6.4 Conception réformiste

Les réformistes rejettent par définition l'idée de révolution, et prétendent changer la société graduellement, accédant à l'État par les élections et défendant des réformes sociales. Cependant la nature réformiste/révolutionnaire d'un parti est parfois ambigüe, et aux ambiguités théoriques correspondent souvent des ambiguités sémantiques, comme "transformer révolutionnairement la société", "défendre un projet de société révolutionnaire"...

7 Tentatives historiques

Différentes tentatives de révolution socialiste ont eu lieu, mais ont toutes échoué, à différents stades.
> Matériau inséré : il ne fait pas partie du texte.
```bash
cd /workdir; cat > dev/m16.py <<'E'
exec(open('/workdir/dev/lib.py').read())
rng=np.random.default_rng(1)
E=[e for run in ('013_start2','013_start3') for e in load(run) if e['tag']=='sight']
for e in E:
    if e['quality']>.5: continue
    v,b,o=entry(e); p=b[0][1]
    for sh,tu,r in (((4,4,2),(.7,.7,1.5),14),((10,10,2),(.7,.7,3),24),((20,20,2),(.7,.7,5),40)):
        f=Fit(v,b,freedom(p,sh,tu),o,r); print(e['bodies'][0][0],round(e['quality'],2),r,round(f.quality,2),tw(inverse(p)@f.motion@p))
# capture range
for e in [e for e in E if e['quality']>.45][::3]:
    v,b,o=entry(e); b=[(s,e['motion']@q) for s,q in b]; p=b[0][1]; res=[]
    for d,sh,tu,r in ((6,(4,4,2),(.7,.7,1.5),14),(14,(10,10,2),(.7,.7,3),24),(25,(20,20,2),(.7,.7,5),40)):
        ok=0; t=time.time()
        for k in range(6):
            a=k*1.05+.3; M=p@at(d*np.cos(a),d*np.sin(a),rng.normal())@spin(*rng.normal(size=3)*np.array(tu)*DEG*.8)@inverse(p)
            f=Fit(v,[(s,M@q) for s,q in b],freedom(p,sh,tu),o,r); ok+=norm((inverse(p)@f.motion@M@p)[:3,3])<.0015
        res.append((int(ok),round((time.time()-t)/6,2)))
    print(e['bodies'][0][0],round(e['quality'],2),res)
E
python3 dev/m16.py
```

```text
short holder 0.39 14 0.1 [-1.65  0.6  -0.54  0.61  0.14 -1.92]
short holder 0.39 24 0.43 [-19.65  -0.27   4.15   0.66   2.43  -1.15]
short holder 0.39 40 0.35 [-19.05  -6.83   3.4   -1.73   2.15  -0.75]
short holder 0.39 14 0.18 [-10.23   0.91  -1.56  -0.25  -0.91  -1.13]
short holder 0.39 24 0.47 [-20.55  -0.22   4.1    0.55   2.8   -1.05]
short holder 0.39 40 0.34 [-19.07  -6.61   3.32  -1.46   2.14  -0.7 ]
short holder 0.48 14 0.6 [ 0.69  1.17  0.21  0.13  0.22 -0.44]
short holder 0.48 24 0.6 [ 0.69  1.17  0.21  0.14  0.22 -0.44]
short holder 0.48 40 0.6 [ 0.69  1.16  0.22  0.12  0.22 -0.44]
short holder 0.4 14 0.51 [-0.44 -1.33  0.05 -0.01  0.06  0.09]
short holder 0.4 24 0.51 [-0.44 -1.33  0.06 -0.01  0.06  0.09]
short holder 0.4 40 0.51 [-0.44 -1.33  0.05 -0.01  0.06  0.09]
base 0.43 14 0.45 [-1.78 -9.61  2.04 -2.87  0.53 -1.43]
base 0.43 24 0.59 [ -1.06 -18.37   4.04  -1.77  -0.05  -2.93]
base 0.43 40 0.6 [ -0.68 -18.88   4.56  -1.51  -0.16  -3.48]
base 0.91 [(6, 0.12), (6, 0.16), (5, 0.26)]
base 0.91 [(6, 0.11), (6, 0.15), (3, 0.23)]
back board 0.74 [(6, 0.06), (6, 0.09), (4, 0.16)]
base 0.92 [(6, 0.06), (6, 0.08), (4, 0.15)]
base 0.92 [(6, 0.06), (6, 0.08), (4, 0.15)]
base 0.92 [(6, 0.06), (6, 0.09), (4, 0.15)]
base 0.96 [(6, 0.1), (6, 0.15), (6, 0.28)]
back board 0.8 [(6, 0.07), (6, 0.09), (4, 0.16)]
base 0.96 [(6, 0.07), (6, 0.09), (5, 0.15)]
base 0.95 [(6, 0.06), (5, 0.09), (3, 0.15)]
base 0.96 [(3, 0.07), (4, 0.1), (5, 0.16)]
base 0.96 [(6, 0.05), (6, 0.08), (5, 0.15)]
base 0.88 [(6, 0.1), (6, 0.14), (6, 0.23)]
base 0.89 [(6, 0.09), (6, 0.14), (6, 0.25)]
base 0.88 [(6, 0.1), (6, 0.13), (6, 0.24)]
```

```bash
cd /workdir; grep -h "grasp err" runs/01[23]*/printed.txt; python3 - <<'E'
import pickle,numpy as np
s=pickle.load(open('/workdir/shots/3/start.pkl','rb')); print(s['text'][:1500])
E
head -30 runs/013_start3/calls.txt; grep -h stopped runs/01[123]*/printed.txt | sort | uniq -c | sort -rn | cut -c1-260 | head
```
Apprendre des erreurs commises alors est d'une importance cruciales pour les communistes.

  • La Commune de Paris (1871) fut la première expérience substantielle, mais sans direction politique, ce qui causa son écrasement sanglant par la réaction.
  • La Révolution d'Octobre fut la première victoire d'une révolution socialiste dans un pays, mais l'extension internationale de la révolution échoua, ce qui condamna le nouvel État ouvrier à la dégénerescence.
  • La révolution allemande fut un immense espoir, mais il lui manqua une direction politique aguerrie. Elle révéla aussi tragiquement que l'opportunisme conduit les socialistes dans le camp réactionnaire en de telles circonstances.
  • La révolution espagnole fut également un grand moment d'auto-organisation des prolétaires, mais les anarchistes qui en étaient la force motrice la conduirent malgré eux à l'échec.
  • La révolution chinoise de 1927 fut littéralement tuée par la politique internationale de l'Internationale stalinisée.